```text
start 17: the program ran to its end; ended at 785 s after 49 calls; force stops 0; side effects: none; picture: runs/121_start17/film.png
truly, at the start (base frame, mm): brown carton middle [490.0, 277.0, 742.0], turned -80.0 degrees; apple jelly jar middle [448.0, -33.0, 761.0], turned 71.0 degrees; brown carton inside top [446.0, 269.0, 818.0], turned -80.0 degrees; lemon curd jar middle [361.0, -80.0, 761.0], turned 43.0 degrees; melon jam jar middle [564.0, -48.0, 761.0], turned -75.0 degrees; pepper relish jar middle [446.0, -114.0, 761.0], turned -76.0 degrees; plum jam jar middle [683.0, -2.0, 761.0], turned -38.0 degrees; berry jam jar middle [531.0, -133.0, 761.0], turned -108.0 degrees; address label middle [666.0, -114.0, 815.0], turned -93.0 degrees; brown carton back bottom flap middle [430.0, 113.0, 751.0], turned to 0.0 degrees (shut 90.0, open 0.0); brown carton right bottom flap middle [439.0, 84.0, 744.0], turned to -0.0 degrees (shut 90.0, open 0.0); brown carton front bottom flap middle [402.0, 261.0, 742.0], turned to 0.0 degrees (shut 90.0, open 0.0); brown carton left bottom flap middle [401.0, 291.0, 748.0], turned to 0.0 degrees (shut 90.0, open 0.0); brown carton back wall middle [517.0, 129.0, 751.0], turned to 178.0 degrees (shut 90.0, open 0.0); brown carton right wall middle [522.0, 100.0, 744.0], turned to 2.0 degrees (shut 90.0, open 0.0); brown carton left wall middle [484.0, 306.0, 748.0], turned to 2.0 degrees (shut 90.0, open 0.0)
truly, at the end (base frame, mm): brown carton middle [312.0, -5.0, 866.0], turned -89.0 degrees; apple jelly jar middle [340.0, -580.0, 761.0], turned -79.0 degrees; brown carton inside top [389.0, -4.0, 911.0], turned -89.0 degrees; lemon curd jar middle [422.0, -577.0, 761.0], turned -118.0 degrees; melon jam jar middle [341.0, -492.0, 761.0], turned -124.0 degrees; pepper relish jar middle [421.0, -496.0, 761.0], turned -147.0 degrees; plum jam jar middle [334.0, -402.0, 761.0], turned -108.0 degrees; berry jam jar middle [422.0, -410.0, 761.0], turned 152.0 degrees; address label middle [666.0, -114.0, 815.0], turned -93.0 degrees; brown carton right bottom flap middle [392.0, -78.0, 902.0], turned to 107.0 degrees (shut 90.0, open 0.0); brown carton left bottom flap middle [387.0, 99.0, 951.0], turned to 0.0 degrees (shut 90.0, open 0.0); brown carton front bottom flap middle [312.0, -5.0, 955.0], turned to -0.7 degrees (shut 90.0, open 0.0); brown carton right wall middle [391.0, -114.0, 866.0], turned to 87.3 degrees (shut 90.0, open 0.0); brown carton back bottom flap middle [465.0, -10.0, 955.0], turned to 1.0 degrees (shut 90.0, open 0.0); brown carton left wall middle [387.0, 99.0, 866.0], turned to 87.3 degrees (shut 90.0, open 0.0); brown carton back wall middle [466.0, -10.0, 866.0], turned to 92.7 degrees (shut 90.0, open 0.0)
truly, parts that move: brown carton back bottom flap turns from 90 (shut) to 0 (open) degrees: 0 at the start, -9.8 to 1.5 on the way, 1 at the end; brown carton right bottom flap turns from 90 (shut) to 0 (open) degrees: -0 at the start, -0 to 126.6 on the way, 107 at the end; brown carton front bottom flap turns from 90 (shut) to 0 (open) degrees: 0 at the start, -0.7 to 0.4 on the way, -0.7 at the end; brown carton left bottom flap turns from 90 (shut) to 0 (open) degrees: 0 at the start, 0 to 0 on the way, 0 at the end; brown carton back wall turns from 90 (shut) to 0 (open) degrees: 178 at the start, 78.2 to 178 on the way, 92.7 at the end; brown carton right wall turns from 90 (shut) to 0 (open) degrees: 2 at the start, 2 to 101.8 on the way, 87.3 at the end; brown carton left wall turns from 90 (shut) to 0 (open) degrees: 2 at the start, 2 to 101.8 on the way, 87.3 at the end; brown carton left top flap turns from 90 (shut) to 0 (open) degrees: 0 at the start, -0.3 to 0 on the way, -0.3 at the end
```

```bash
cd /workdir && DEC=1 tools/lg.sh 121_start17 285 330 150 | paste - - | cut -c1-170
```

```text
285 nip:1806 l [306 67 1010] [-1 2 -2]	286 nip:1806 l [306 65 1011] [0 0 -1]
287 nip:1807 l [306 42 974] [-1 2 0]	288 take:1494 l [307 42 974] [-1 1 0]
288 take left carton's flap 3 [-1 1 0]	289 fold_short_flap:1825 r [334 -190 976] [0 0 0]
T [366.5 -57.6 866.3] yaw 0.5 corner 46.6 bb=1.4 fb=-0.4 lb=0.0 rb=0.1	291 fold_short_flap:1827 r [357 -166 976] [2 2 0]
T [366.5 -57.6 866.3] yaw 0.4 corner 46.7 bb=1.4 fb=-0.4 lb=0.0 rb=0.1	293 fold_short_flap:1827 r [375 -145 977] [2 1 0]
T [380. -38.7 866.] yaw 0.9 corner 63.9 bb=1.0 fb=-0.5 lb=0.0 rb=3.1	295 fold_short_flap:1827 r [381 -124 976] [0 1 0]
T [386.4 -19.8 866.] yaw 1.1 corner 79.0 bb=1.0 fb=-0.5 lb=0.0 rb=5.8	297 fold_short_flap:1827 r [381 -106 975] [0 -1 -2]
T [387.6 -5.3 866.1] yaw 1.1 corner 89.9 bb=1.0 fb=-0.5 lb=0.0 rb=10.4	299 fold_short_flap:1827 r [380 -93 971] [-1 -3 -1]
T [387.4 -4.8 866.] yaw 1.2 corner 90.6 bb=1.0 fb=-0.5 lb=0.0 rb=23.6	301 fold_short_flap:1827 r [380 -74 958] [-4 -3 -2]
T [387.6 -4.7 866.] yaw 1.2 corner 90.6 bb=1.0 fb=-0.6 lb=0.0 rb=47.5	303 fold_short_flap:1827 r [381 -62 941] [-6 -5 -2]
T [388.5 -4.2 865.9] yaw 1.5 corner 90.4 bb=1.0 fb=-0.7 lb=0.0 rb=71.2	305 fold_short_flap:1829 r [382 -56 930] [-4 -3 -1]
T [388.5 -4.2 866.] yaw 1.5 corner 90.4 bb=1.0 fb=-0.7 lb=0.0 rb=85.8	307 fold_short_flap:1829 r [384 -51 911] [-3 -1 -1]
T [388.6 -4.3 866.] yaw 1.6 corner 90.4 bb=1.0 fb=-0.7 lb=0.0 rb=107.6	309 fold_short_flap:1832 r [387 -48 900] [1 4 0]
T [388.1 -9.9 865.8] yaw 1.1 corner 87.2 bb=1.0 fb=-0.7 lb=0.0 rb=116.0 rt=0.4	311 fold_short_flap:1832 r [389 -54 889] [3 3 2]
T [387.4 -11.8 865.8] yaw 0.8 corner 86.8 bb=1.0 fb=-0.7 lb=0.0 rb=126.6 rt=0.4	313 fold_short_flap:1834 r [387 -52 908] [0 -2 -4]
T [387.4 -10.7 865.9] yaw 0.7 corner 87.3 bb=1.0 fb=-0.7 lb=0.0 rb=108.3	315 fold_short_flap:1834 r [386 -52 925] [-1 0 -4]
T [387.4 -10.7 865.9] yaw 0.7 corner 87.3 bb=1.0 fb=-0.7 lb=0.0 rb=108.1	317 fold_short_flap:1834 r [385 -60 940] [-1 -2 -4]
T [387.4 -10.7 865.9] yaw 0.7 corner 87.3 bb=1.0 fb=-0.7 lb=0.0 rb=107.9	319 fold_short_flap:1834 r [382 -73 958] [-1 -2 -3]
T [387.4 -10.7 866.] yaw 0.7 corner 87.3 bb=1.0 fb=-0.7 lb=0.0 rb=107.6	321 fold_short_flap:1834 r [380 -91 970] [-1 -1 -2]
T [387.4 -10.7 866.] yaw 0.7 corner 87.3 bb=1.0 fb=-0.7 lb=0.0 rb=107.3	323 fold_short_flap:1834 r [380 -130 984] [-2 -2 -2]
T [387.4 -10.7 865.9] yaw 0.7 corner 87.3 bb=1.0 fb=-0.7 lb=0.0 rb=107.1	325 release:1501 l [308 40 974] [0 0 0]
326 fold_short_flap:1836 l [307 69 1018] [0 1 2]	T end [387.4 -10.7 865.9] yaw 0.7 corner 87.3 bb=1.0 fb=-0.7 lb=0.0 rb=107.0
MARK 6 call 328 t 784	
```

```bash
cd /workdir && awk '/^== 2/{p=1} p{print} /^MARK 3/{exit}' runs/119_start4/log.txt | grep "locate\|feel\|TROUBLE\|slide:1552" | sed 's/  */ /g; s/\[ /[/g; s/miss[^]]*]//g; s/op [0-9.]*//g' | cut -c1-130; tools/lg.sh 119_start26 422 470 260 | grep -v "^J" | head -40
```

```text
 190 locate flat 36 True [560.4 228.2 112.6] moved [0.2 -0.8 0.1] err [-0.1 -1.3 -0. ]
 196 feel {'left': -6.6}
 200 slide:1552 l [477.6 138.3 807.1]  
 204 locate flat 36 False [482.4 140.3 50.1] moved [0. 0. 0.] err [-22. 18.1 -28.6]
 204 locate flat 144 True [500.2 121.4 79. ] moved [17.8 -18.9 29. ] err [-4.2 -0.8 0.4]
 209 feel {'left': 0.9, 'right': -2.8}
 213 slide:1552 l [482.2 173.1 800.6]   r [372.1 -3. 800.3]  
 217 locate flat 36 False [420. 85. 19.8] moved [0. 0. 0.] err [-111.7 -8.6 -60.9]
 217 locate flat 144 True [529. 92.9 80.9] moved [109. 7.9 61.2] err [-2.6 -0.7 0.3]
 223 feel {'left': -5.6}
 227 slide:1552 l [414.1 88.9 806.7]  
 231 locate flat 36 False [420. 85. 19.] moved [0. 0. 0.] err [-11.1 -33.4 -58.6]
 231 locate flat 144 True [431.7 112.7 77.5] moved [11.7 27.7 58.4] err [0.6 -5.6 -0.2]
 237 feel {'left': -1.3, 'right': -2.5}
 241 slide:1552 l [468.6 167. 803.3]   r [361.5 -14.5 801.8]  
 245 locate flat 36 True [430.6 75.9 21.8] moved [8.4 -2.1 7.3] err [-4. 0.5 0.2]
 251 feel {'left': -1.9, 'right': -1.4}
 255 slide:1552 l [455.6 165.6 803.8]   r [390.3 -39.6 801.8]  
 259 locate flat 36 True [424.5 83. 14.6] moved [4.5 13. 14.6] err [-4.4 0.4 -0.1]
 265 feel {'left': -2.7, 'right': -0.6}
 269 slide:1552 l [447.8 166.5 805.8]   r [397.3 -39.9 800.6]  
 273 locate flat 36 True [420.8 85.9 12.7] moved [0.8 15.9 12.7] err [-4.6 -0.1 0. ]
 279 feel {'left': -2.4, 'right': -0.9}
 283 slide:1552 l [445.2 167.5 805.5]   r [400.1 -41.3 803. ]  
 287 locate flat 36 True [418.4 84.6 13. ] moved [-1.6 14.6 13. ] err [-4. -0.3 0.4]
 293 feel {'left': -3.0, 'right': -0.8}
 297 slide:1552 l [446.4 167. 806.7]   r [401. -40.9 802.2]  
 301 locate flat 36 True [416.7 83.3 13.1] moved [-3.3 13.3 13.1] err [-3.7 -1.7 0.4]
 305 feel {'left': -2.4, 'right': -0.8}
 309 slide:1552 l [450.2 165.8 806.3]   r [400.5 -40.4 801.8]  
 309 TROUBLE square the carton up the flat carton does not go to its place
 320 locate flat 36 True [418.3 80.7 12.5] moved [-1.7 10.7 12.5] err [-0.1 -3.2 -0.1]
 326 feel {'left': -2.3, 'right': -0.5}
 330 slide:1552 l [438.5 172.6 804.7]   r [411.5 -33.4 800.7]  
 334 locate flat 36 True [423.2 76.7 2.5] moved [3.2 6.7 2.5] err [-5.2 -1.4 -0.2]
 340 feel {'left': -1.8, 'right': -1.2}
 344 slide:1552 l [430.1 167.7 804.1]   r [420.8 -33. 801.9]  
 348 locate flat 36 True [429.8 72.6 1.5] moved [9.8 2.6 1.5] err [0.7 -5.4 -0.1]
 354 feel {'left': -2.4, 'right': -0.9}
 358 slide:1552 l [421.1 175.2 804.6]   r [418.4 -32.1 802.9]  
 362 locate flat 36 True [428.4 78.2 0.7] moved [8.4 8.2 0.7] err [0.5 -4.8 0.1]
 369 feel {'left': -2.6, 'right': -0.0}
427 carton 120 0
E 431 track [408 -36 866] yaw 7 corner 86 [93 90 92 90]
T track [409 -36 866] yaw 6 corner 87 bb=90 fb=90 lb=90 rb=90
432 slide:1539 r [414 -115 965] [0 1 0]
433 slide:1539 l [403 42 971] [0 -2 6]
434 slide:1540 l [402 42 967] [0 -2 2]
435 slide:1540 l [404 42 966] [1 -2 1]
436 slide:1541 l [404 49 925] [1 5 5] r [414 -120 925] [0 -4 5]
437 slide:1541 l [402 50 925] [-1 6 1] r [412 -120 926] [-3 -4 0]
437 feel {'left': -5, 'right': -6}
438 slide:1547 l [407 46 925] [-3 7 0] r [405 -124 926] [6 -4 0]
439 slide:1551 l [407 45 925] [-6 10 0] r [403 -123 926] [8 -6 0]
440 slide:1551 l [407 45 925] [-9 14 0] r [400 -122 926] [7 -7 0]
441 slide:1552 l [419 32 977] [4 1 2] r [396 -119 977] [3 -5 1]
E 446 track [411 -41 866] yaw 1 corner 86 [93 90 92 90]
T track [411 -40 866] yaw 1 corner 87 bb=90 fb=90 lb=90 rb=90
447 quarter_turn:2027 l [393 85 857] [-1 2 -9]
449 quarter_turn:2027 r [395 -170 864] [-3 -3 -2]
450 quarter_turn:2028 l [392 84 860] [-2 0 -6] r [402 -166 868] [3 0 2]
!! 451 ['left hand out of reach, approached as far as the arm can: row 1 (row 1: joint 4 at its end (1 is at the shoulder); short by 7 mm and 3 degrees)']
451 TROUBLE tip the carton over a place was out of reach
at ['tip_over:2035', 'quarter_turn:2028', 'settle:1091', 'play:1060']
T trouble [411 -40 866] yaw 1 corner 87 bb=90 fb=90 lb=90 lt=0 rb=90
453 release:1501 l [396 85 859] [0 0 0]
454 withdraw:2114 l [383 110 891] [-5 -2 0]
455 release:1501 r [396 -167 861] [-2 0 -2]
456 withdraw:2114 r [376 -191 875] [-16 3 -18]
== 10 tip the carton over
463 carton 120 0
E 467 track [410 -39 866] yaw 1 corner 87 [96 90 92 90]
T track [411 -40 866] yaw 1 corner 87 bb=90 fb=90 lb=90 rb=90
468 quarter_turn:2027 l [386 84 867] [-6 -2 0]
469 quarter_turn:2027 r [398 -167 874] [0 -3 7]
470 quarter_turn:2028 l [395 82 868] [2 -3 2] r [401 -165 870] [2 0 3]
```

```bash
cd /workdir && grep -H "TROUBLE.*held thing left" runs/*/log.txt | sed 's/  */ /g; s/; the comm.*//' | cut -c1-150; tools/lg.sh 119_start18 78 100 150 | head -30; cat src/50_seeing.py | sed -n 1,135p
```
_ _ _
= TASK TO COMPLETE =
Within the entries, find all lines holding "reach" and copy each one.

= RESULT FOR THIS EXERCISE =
!! 451 ['left hand out of reach, approached as far as the arm can: row 1 (row 1: joint 4 at its end (1 is at the shoulder); short by 7 mm and 3 degrees)']
451 TROUBLE tip the carton over a place was out of reach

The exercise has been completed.